Title: PU/PD Survival Strategies ~ How NOT to give up
Post by: Wendy~ on January 27, 2005, 20:08:06 pm
PU/PD Survival Strategies ~ How NOT to give up

As the saying goes, "Don't give up before the miracle."  Here are some survival techniques that might help you stay the course.

** Think your plan through before starting.  PU/PD is very stressful for one parent to do alone.  It's darn hard!  Especially if you know your own temperament and fear that ther's going to be a point where you won't be able to stand it, do not attempt this on your own.  Do it with someone.  Even if you don't have a partner, a parent, or a best friend you can team up with, at least invite someone over for moral support.  The person doesn't necessarily have to do anything with your child.  It will be helpful for you just to have someone there for you, allowing you to complain about how hard it is, and reminding you that you're doing this to help your child sleep and to restore calm to your household.

** Start PU/PD on a Friday, so that you have the weekend and are more likely to secure the above-mentioned help from Dad or Grandma or a good friend.

** Use ear plugs when you're in the room with the child.  I don't tell you this to suggest that you should ignore the child, only to deaden the sound of her crying a bit, so it's less likely to grate on your ears.
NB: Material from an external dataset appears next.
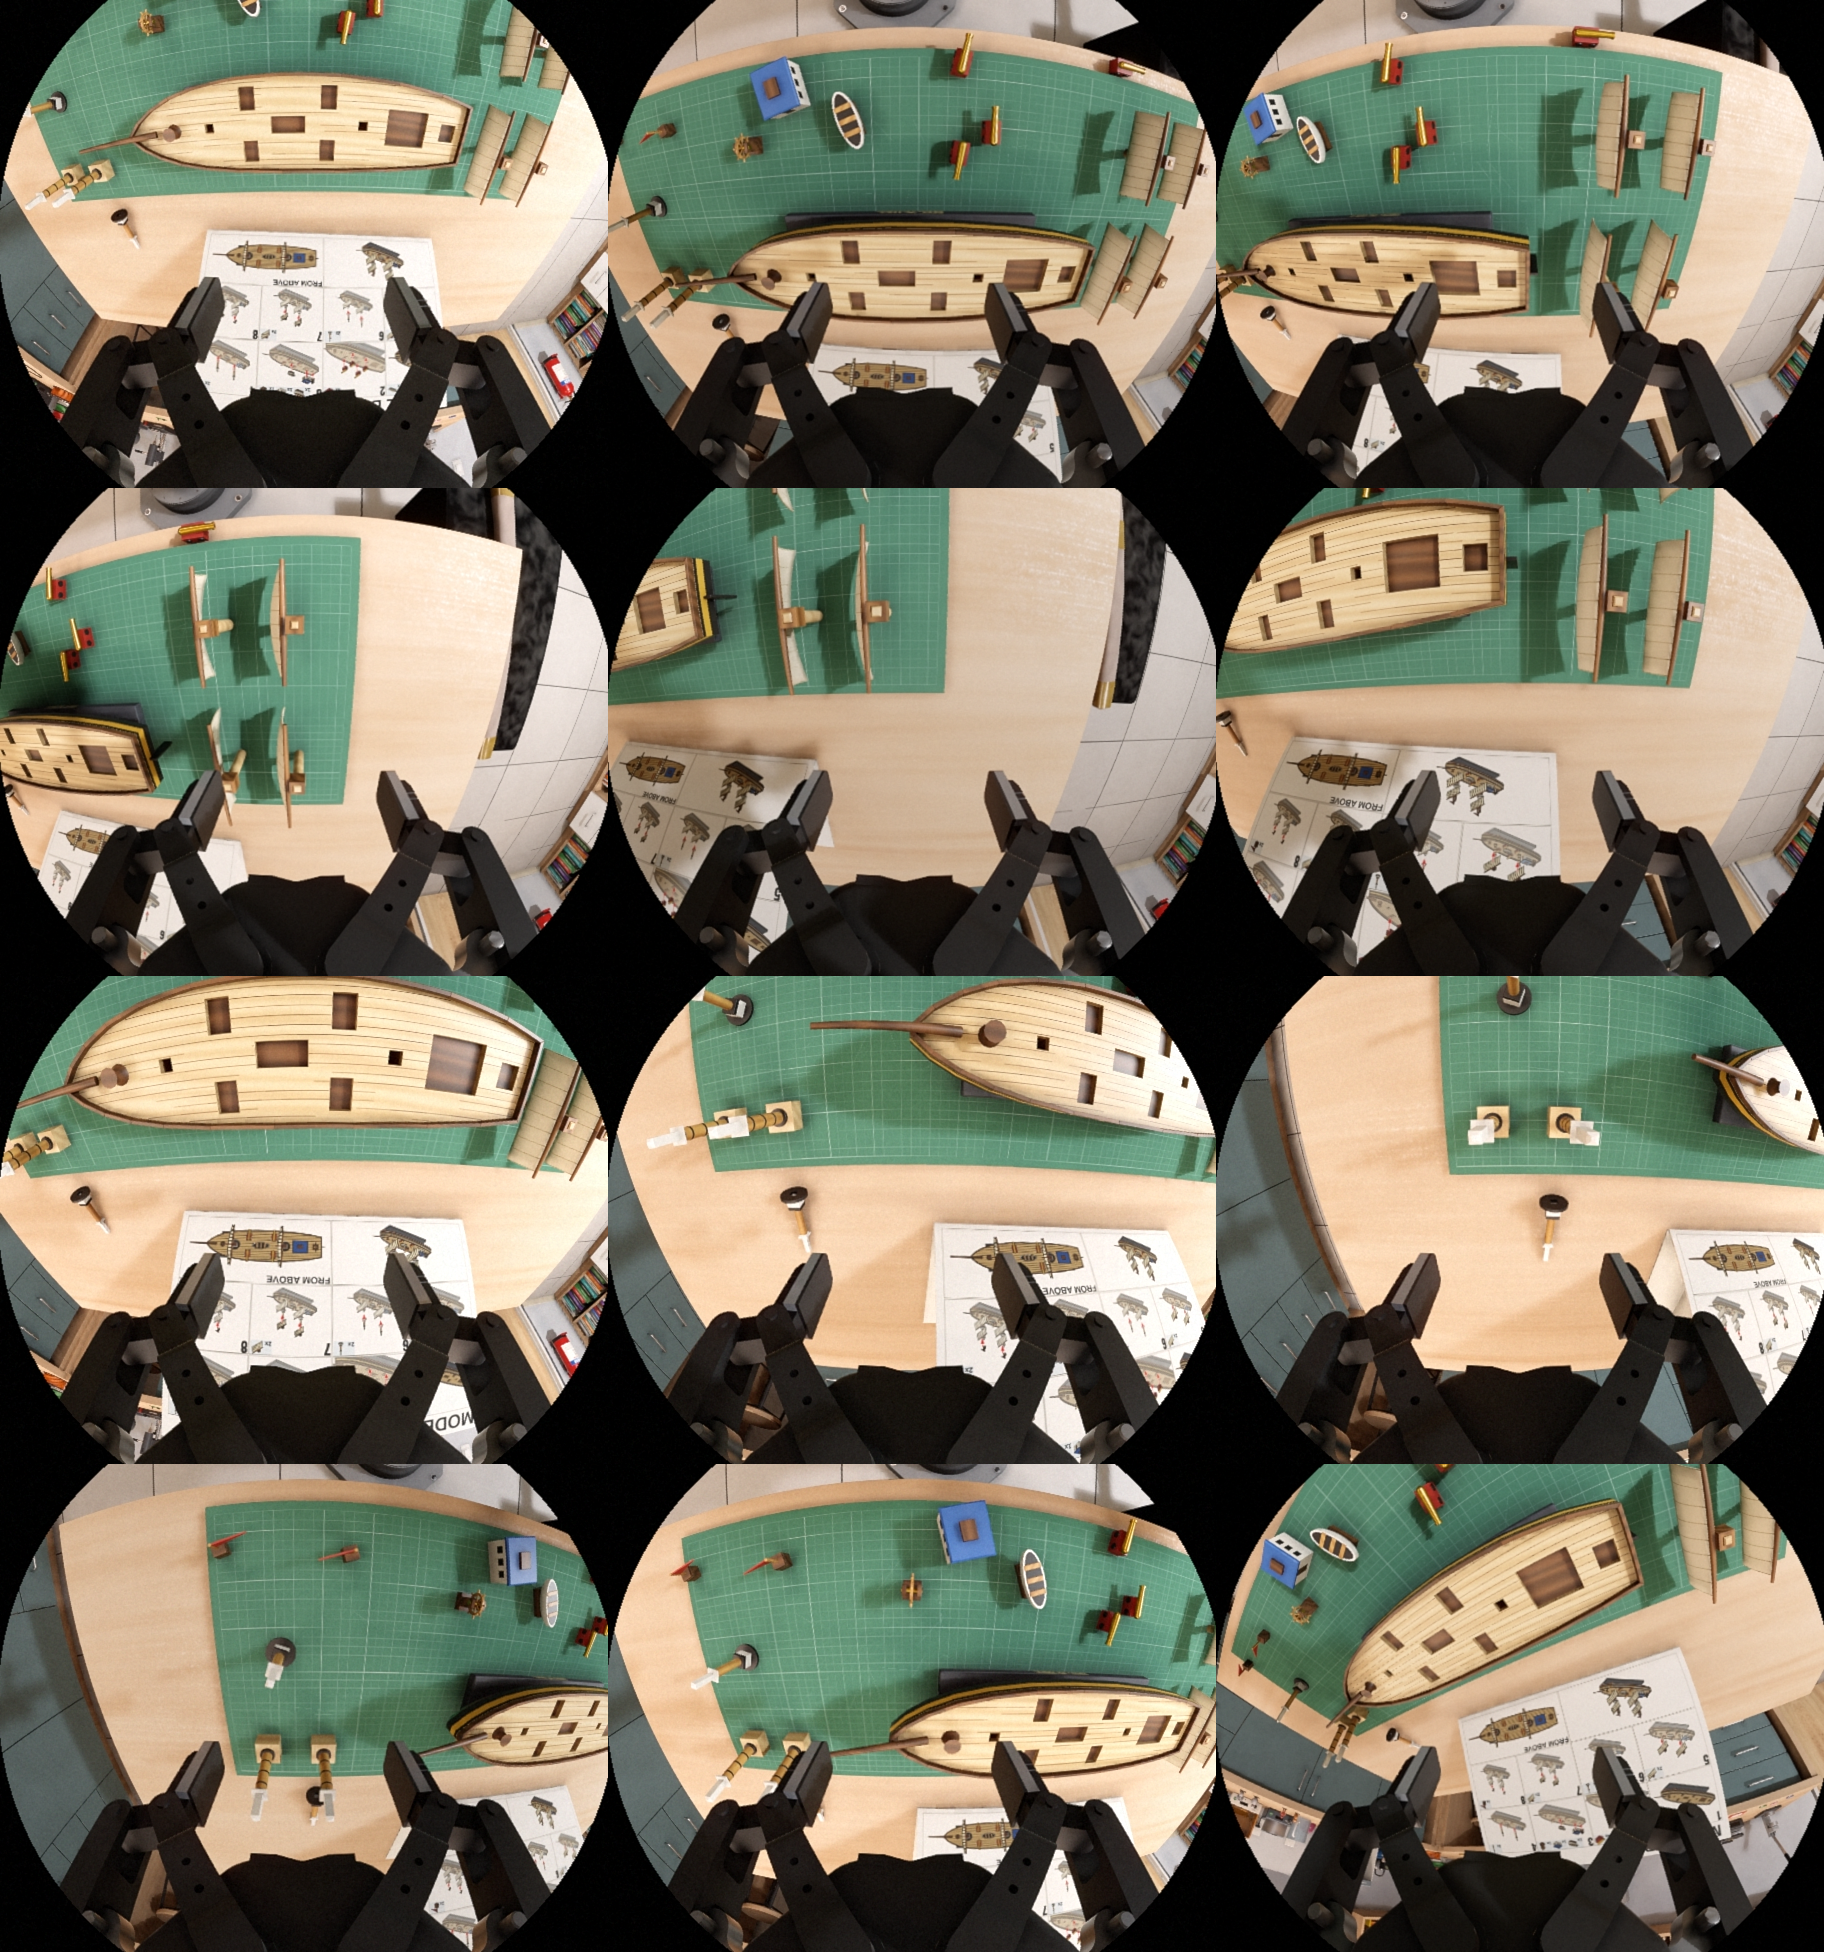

** Don't feel sorry for your child.  You're doing PU/PD to help her become an independent sleeper, which is a great gift.

**  If you're tempted to quit, ask yourself, What will the situation be if I cave in?  If your child cries for forty minutes and you give up and go back to whatever old habit of soothing you adopted so many months ago, you've made your child have a miserable forty minutes for nothing!  You're right back to where you were before you started, she is no better equipped to soothe herself, and you feel like a failure.

From The Babywhisperer Solves All Your Problems by Tracy Hogg and Melinda Blau, Chapter 6: Pick Up/Put Down, the section entitled, "P.U./P.D.Survival Strategies" (the last page of the chapter).